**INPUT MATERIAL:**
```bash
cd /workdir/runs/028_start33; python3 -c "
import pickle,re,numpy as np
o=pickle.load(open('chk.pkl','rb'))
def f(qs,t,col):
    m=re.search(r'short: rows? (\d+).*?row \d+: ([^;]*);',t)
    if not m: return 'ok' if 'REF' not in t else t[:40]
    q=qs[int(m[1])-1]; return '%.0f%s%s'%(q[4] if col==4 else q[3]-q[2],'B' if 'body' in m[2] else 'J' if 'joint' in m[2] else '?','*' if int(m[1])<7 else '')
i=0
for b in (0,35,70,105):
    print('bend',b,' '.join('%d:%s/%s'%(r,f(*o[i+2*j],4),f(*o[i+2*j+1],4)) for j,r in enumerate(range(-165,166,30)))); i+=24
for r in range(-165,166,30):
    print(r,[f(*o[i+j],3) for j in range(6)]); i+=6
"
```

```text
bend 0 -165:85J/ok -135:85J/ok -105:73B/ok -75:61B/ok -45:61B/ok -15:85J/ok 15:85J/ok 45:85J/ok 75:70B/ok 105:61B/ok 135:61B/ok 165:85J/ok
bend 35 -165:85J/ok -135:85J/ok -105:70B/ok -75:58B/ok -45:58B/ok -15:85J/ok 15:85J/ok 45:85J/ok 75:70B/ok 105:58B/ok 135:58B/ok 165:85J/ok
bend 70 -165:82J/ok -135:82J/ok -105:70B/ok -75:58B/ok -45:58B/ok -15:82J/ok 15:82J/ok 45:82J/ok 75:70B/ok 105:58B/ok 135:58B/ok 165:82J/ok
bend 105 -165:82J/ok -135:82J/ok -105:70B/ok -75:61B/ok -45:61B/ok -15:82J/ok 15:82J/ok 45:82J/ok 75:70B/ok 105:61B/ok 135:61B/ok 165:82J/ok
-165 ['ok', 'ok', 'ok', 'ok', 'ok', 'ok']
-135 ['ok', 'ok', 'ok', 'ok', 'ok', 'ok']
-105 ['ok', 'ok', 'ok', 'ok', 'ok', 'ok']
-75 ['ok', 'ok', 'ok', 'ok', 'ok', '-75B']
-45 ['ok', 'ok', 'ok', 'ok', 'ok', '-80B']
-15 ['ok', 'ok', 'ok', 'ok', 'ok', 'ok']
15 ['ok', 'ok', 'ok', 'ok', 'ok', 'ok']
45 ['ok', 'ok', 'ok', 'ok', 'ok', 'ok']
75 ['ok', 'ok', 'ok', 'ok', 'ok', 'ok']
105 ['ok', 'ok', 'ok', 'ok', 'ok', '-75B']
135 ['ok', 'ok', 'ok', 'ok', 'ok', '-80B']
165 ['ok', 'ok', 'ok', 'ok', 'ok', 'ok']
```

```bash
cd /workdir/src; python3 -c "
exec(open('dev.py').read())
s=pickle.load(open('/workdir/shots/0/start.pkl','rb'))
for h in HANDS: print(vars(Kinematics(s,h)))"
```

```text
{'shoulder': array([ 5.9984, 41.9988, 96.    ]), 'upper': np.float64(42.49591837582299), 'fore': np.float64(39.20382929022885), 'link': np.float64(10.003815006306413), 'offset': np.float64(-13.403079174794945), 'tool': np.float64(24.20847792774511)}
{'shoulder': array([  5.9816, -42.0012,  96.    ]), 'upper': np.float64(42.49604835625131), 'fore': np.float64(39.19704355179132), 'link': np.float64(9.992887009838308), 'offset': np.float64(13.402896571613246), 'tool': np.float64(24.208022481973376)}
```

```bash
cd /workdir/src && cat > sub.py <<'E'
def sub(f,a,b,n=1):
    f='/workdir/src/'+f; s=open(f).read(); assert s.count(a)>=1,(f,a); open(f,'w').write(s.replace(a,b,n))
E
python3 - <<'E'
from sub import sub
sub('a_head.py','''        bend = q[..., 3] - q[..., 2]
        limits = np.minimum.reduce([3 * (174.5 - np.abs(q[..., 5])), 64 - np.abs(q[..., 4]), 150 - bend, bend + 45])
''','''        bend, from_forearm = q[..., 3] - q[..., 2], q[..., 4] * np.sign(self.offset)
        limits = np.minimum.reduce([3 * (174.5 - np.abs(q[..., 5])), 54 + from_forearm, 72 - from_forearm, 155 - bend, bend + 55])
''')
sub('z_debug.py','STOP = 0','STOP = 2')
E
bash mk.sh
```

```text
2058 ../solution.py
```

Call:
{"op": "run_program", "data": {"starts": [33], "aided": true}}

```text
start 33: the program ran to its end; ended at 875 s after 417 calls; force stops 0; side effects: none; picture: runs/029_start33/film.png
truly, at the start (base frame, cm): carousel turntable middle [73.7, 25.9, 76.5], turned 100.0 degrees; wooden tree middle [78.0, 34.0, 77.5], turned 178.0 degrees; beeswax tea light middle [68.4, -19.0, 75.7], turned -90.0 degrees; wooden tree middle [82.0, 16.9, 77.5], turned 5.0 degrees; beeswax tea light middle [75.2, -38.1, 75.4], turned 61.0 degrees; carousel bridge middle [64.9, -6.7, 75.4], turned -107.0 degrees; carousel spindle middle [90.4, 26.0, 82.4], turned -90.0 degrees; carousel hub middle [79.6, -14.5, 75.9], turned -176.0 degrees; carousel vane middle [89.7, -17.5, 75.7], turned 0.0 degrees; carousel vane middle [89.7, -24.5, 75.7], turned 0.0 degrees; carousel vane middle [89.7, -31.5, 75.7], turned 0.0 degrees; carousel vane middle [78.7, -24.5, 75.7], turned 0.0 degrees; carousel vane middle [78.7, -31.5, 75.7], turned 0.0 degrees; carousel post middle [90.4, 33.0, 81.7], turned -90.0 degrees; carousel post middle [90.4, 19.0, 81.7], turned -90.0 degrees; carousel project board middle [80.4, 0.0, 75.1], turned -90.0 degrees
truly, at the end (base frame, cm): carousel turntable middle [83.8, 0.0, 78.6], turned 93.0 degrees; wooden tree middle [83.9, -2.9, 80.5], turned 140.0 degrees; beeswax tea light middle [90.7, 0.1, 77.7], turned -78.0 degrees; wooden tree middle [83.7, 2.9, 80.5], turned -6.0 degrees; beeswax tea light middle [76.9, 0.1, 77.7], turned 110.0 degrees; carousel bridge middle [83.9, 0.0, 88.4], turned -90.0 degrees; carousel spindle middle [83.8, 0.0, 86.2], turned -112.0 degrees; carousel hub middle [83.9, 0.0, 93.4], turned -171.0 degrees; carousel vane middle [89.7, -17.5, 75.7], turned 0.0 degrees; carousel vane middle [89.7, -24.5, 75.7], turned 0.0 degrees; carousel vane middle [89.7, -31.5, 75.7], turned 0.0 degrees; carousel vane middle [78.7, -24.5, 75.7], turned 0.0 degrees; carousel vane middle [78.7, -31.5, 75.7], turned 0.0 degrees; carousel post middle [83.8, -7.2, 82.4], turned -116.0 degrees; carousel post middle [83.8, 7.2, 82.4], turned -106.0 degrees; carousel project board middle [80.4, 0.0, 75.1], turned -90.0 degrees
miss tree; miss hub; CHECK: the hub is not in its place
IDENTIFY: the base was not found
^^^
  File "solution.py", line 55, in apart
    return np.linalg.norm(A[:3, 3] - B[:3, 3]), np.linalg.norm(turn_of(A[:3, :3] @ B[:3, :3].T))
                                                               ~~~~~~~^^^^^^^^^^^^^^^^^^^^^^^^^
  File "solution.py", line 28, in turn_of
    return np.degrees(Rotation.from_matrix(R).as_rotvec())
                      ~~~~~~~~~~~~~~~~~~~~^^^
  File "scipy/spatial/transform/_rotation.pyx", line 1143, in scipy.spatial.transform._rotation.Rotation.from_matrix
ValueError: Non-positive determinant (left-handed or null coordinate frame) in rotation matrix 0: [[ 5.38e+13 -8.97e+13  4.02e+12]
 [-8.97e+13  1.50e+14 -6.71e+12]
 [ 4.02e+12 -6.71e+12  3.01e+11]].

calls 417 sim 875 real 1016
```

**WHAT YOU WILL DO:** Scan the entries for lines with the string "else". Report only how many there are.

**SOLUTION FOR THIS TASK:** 2